Verification concludes the process by inspecting the root cell T_{1,n}: the input string belongs to the language if the start symbol S appears therein. Ambiguity arises if multiple derivation paths lead to S, though the algorithm itself does not enumerate them.[19][18]
A frequent implementation challenge involves inadequate rule indexing, which forces repeated full grammar traversals and inflates time complexity beyond the standard O(n^3). Proper preprocessing mitigates this, ensuring lookups remain constant time per check.[17]
Illustrative Example
Grammar Setup
To illustrate the CYK algorithm, consider a context-free grammar G = (V, \Sigma, P, S) in Chomsky normal form (CNF), where V = \{S, A, B, C\} is the set of nonterminals, \Sigma = \{a, b\} is the set of terminals, S is the start symbol, and P consists of the following productions:
\begin{align*}
S &\to AB \mid BC, \\
A &\to BA \mid a, \\
B &\to CC \mid b, \\
C &\to AB \mid a.
\end{align*}
This grammar is in CNF because every production is of the form X \to YZ (where X, Y, Z are nonterminals) or X \to \sigma (where \sigma \in \Sigma).[20]
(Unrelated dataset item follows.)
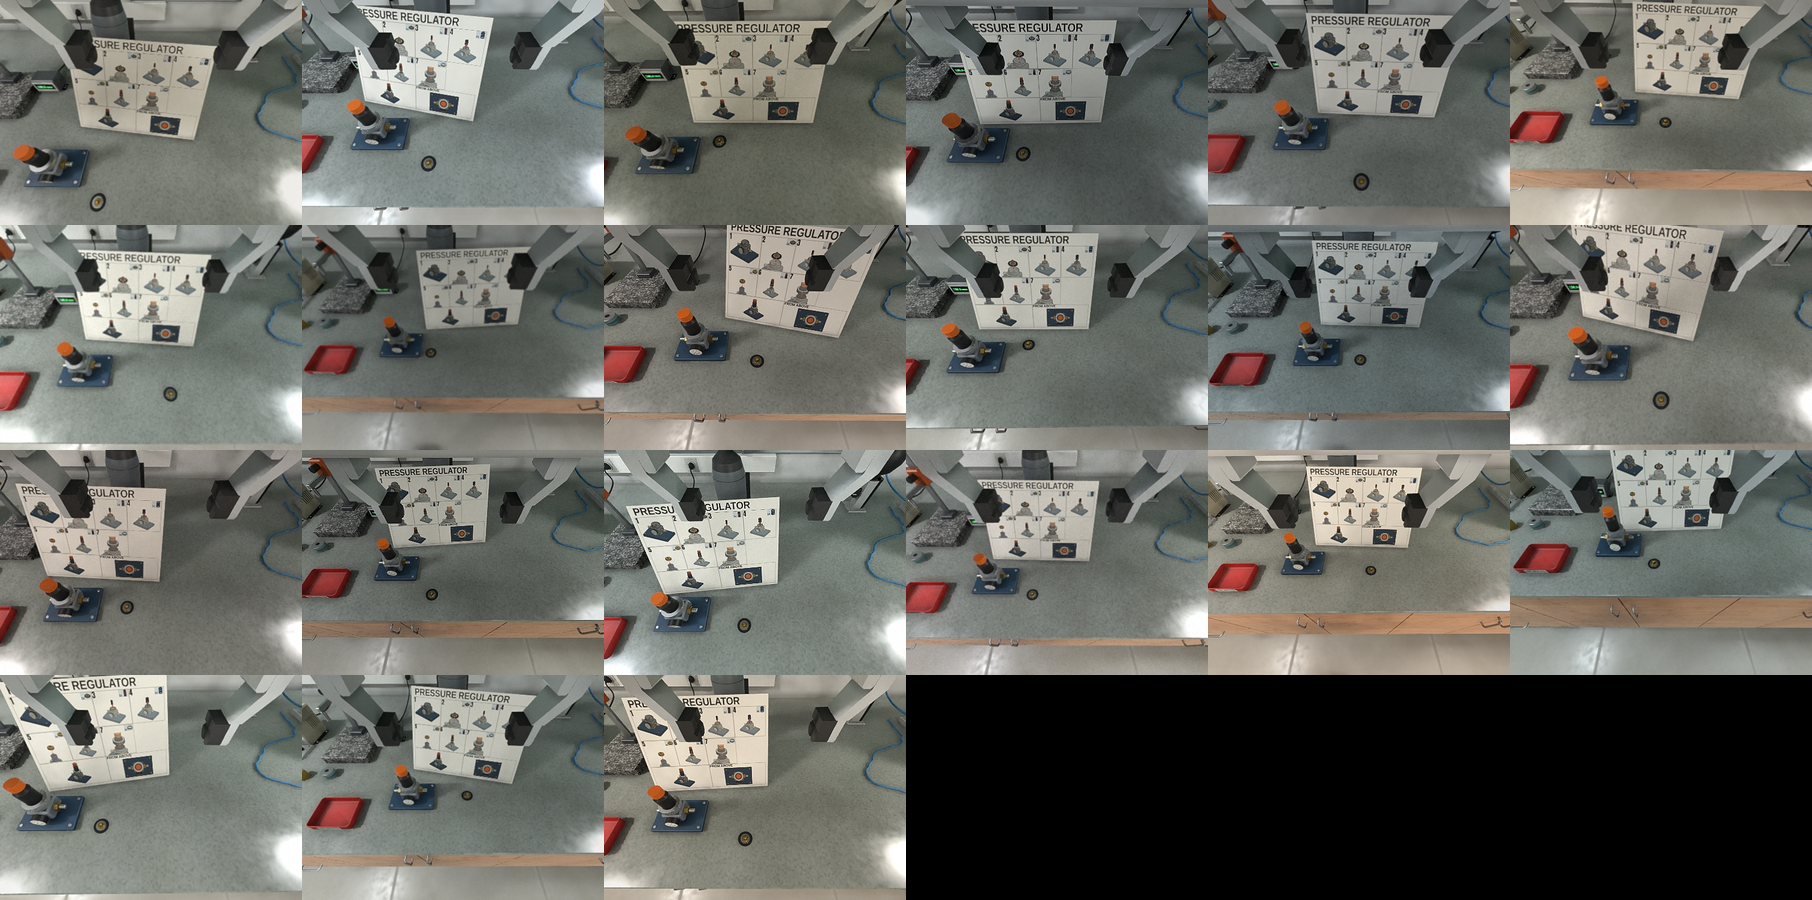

The input string to parse is w = baaba, with length n = 5. The symbols are positioned as w_1 = b, w_2 = a, w_3 = a, w_4 = b, w_5 = a. This example is selected for its moderate size, which facilitates a clear visualization of the dynamic programming table without excessive complexity, while demonstrating the algorithm on a string accepted by the grammar.[20]
Table Construction and Results
The CYK algorithm constructs a triangular table T, where T[i,j] represents the set of non-terminals that derive the substring starting at position i and ending at position j (with j \geq i). For the example grammar in Chomsky normal form and input string "baaba" of length n=5, the table is filled bottom-up by increasing substring length l = j - i + 1.
For the base case of length 1 substrings, each cell is populated by matching the terminal symbol to applicable unit productions. Thus, T[1,1] = \{B\} since the first "b" matches B \to b; T[2,2] = \{A, C\} for the first "a" via A \to a and C \to a; T[3,3] = \{A, C\} for the second "a"; T[4,4] = \{B\} for "b"; and T[5,5] = \{A, C\} for the last "a).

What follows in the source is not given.